Spinnaker: Then and Now

16 June 2011 by myself

For all of my life, I’ve never really been a fan of roller coasters or other thrill rides. Especially if it has a loop in it, I can totally live without the experience, but there’s usually enough other attractions at amusement parks that I can still have a satisfying time. At some point in my childhood, I found myself at Six Flags Over Texas with my sister, stepmom, aunt, and older cousins. We were in line for the Spinnaker, a spinny thing on an arm which lifts to a vertical position, giving the riders a few moments of being upside down. I had no desire to ride it, so I said that I wouldn’t. This decision did not sit well with my stepmom, and so began a battle of wills. I eventually lost, influenced in part by my cousin Brian’s offer to let me ride with him in his pod (this same cousin Brian introduced me to peanut butter on pancakes, so I knew he could be trusted).  It wasn’t the worst thing in the world, but I still didn’t like it, and never rode it again. I just didn’t see how taking a turn on an amusement park ride would bring the slightest amount of betterment to my life as a whole. It did, however, provide me with a lasting memory.

Which is why, sitting at the bar of Oddfellows last night with Maryam, I felt compelled to drink a cocktail named Spinnaker. From what I can tell, it is a house creation, and its ingredients are bourbon, Bonal, Cointreau, and bitters, served with zest of orange. It was not nearly as scary to me as the amusement park ride, so it was not difficult to convince myself to get it. I had no previous knowledge of Bonal, but it is apparently harmless (as much as a 16% alcohol beverage can be), and actually quite tasty in the Spinnaker. I may have to check out this aperitif next time I’m at the ol’ liquor store. I can be quite adventurous in aspects of life that don’t involve mechanical arms and such throwing one’s body into the air.
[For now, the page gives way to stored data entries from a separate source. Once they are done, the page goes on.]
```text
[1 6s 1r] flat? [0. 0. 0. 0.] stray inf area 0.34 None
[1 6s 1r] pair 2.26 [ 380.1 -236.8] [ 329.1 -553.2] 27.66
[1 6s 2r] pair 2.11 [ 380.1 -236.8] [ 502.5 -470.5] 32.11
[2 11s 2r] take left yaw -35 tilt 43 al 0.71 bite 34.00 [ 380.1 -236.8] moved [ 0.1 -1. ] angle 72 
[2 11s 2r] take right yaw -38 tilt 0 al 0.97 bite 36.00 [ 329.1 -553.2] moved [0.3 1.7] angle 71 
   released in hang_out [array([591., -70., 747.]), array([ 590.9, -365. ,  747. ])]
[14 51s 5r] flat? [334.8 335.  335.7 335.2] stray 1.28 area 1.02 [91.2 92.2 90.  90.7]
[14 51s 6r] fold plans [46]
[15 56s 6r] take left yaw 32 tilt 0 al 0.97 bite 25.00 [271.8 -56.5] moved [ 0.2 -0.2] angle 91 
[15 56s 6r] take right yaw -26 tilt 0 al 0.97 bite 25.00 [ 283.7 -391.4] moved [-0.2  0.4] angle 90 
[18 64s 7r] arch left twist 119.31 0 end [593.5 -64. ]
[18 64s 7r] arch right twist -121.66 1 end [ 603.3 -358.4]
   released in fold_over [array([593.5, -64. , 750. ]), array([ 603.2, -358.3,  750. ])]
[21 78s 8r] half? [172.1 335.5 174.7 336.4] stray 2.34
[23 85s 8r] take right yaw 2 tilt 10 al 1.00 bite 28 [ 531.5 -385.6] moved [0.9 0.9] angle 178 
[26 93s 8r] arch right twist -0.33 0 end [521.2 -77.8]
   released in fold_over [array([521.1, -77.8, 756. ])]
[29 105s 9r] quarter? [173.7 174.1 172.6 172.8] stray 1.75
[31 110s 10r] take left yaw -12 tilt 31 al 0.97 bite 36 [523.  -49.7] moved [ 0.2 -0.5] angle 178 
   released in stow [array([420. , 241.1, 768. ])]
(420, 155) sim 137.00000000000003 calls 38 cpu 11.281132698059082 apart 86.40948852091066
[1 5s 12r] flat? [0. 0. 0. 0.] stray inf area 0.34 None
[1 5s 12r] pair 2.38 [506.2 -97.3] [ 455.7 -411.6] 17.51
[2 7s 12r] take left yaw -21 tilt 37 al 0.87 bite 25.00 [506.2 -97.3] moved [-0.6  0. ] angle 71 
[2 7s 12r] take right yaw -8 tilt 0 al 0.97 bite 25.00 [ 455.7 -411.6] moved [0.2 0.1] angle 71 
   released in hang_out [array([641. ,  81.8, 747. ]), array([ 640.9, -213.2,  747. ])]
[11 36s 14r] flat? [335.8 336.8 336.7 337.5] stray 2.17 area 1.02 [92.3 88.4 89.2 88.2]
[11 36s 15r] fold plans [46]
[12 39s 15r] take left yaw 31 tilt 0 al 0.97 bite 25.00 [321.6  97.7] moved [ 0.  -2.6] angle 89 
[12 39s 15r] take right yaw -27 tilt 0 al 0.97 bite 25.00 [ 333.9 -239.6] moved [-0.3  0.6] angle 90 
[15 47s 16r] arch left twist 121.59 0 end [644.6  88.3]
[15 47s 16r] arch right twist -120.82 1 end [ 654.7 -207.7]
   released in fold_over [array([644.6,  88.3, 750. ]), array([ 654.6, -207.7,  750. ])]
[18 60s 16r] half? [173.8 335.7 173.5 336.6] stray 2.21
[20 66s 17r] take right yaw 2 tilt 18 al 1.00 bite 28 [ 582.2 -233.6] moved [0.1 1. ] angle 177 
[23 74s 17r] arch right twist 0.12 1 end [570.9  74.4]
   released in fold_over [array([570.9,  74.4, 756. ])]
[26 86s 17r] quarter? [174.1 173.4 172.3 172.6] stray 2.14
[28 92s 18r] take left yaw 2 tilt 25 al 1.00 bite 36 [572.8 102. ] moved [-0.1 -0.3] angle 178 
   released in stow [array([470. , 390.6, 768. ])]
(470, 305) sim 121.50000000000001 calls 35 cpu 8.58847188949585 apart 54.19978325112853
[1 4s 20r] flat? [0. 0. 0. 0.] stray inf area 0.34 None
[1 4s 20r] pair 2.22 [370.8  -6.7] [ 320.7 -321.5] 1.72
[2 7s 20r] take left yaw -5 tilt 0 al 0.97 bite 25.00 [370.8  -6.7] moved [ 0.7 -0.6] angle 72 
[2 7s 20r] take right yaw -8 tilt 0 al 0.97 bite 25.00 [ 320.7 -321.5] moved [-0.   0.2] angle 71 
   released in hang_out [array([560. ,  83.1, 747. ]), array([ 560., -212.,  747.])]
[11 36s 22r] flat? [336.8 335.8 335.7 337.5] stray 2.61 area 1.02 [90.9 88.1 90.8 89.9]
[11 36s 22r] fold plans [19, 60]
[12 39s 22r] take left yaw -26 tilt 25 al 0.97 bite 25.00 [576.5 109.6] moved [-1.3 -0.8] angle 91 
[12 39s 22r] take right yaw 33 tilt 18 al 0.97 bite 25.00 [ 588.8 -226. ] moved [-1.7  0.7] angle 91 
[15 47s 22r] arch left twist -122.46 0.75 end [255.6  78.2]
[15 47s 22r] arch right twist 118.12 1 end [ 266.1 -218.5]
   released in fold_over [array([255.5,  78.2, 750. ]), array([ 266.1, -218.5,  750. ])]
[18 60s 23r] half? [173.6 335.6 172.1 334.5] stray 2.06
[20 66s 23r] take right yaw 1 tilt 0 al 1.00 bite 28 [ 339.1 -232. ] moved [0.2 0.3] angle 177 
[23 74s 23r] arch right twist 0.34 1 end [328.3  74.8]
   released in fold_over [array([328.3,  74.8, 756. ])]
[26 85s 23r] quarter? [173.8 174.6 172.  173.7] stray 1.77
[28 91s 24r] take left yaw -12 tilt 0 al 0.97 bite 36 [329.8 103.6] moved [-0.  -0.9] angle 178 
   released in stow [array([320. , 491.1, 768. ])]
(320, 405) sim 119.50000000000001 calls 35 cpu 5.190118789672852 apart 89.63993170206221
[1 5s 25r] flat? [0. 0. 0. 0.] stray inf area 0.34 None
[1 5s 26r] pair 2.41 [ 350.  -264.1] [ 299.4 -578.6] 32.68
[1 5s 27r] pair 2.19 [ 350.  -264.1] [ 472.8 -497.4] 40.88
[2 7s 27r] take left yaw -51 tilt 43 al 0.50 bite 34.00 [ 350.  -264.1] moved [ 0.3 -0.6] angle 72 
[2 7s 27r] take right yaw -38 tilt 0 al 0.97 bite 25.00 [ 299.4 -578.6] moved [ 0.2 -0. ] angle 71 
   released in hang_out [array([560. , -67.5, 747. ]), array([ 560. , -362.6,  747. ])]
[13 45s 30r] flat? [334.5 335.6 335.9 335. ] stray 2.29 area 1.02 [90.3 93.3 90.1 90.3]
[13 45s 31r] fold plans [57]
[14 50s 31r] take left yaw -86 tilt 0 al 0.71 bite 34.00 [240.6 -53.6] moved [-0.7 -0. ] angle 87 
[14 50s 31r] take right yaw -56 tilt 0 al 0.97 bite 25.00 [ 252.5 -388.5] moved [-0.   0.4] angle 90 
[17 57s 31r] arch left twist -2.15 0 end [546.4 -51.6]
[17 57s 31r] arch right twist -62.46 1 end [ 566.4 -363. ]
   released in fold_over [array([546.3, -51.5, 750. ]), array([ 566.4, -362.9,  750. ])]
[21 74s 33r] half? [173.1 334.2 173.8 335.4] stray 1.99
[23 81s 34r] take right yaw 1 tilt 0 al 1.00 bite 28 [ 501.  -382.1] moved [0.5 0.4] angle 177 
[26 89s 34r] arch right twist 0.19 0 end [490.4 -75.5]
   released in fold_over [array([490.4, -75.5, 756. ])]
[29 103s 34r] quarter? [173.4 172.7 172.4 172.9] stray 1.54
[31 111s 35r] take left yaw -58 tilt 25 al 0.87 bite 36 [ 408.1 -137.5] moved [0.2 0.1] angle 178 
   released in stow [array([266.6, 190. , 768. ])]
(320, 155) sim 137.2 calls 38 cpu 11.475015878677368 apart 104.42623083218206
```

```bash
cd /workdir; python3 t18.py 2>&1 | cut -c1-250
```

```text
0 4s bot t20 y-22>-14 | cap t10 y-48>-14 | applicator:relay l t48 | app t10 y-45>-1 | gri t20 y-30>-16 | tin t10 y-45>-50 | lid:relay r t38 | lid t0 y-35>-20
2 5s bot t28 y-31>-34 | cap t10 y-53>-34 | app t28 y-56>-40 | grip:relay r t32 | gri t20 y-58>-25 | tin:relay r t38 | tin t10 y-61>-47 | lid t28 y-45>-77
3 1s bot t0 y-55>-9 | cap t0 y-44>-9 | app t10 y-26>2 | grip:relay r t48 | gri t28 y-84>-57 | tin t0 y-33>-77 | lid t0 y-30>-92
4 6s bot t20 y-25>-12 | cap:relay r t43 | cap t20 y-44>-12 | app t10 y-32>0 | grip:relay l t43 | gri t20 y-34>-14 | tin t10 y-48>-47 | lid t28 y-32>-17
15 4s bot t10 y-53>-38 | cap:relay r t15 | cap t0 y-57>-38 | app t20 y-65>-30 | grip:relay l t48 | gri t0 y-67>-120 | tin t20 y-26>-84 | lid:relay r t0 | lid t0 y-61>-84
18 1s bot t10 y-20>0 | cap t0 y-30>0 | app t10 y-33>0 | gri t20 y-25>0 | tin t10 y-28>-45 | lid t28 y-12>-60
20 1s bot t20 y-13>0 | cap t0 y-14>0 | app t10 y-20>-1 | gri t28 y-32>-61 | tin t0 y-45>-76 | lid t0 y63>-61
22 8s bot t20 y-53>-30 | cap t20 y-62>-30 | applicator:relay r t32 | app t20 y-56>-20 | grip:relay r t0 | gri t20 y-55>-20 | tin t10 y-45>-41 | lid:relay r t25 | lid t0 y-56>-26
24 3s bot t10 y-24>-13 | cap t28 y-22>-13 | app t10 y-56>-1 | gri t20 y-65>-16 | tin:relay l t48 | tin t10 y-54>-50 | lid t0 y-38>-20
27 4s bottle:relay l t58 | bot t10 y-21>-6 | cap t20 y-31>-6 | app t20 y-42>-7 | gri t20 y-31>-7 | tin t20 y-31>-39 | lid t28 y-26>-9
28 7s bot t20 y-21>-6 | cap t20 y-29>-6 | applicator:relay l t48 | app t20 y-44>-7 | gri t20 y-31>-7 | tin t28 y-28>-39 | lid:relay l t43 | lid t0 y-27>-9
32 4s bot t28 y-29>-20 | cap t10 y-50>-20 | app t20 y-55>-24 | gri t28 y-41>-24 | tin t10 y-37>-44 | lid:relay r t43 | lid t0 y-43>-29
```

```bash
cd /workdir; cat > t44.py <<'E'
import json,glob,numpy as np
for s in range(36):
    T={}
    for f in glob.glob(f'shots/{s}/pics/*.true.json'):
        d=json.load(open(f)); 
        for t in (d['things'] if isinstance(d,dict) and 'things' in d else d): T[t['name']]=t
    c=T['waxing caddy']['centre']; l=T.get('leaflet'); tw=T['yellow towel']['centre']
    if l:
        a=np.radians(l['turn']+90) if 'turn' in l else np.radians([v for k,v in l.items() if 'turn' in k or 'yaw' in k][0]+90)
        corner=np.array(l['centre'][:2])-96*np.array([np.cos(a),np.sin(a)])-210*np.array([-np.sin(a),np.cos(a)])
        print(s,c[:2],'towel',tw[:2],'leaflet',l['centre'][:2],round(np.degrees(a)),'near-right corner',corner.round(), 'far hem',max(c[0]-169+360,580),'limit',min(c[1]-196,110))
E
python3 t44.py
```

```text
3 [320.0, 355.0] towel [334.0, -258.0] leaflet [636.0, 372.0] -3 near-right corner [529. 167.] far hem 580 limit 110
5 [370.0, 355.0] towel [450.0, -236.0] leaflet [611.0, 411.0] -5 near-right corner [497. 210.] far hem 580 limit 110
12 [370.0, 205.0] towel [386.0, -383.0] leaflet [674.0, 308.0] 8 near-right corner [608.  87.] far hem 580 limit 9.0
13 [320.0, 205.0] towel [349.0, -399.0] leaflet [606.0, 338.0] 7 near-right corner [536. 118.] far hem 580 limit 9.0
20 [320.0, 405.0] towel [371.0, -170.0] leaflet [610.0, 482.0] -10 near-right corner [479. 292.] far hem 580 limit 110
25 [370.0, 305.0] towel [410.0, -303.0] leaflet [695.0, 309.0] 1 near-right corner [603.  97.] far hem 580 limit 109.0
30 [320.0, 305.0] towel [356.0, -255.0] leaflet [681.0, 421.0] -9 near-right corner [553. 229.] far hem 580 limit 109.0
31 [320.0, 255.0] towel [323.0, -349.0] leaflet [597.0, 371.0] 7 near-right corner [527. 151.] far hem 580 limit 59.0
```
SIFF 2011 Day 11: And So It Ends

13 June 2011 by myself

My final day at SIFF was one of annoyance and melancholy.
After a morning of Vampire Diaries on DVD, I headed over to SIFF Cinema (conveniently located!) for Holy Rollers: The True Story of Card Counting Christians. I watched this film mainly because a friend of mine would be referenced in it. As it turns out, Benjamin had quite a bit more screen time than I had anticipated, and I was surprised and delighted to see his wife, also my friend, Megan on-screen as well. (It really should not be a surprise to see Megan on the silver screen, and if you have spent ten minutes with her, you’d know why.) It is really difficult for me to write objectively about this film for the very fact that it’s about self-proclaimed Christians. The film follows a team of blackjack players made up of primarily pastors and other “devout” Christians. I use the capital C to emphasize that the appellate is more name than description. The only player that seemed a true christian to me was Mark, the pastor who quit because he could no longer correlate his spiritual life with his casino life. The filmmaker of Holy Rollers was on hand for a Q&A but I felt my mind would burst if I had to listen to more of the claptrap. So I left during the credits and headed to Pacific Place for my final film.
The evening ended with a sorrowful Belgium film called Illégal. A single mother of one has made her way in Belgium as a cleaner for nearly ten years when she is randomly spotted by police and detained for lack of papers. Not wanting to be deported back to Russia, she hides her identity from authorities while waiting out her time at a detention center. She suffers while also bonding with fellow detainees. A guard at the center empathizes with the foreigners although she needs the job to support her own family. Events reach a cresendo at the center, bringing the guard to a turning point and bringing a sincere tear to my eye. Illégal is available on DVD and will be on Netflix Instant Watching in July.